[Haskell-cafe] vector-space and standard API for vectors

wren ng thornton wren at freegeek.org
Tue Oct 26 18:53:46 EDT 2010


On 10/26/10 8:51 AM, Alexey Khudyakov wrote:
> On 24.10.2010 03:38, wren ng thornton wrote:
>> I don't care much about the name of the class, I'd just like support for
>> monoids, semirings,... when they lack a group, ring,... structure.
>>
> Then what about following type class hierarchy? I think it supports
> those structures.
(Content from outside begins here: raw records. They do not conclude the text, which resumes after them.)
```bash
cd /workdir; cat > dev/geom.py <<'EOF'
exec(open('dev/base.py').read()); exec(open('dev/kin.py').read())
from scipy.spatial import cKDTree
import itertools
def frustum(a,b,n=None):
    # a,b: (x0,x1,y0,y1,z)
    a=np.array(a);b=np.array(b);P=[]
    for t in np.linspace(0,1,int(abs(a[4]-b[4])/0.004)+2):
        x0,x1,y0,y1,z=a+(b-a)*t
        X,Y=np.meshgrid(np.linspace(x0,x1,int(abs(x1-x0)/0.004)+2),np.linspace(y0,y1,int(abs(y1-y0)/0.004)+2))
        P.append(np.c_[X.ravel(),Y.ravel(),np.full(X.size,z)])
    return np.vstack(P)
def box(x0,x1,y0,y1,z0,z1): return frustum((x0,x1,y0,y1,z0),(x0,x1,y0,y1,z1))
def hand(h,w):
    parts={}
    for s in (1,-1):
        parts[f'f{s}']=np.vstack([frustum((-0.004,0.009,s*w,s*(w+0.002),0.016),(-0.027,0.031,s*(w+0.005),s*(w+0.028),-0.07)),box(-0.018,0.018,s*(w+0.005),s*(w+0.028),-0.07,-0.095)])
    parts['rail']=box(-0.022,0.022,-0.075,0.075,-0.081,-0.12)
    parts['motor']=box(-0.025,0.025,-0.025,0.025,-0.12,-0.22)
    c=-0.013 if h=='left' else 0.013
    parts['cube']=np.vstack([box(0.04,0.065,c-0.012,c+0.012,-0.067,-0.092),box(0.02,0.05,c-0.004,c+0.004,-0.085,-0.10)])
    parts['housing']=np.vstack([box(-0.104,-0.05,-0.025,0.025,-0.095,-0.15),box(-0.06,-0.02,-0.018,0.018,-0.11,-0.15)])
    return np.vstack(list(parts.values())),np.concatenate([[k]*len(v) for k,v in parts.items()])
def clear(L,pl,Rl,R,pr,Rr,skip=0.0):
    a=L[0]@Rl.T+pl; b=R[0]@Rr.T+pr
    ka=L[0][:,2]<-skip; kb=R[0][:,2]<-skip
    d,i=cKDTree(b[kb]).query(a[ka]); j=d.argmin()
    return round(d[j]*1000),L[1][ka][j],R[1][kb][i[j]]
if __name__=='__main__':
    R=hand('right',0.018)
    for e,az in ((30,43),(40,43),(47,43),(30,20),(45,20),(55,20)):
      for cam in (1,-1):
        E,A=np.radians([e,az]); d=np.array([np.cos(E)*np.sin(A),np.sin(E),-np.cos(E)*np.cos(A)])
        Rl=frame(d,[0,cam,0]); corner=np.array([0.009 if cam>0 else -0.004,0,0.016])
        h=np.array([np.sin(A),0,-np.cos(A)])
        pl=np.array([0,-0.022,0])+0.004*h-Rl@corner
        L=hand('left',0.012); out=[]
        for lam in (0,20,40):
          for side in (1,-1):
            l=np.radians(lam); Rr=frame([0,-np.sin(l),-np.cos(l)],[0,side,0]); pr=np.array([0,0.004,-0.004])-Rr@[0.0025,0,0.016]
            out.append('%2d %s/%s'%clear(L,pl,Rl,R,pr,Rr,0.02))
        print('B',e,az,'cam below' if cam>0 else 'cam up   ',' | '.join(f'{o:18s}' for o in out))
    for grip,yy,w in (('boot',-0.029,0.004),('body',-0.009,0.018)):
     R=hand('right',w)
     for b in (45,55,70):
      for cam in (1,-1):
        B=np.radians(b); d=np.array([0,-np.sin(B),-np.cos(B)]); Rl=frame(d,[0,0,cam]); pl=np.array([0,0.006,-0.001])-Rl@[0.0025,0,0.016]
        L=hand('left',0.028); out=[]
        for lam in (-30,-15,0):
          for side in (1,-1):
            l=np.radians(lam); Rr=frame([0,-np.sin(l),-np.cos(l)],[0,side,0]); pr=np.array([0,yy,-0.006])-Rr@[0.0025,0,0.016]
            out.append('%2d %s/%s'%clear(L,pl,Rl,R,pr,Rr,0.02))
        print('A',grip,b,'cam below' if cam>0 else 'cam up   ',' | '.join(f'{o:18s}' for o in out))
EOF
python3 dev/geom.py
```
Only restriction is that it forces one to have both
> left and right modules. It's possible to split them but I think it will
> be to painful for vector spaces over R and C.
>
> class Module v where
> type Scalar v :: *
> (*^) :: Scalar v → v → v
> (^*) :: v → Scalar v → v
> (^*) = flip (*^)

Is there any good reason for forcing them together? Why not, use the 
hierarchy I proposed earlier? If you want to reduce the clutter in type 
signatures for real and complex vector spaces then just add to my previous

     -- Or just call it "Module" if preferred.
     class (LeftModule v, RightModule v) => AssociativeModule v where
         -- Law: (^*) == flip (*^)

This way, when (not if) people want nonassociative modules the classes 
are already there. The additional overhead in defining an associative 
module is only three lines when using default implementation; two lines 
otherwise:

     type instance Scalar Foo = Bar
     instance AssociativeModule Foo where
     instance RightModule Foo where
         (^*) = flip (^*)
     instance LeftModule Foo where
         (*^) = ...

vs

     instance Module Foo where
         type Scalar Foo = Bar
         (*^) = ...

And once it's defined, the usage is the same: just require 
AssociativeModule and you'll pull in both (*^) and (^*).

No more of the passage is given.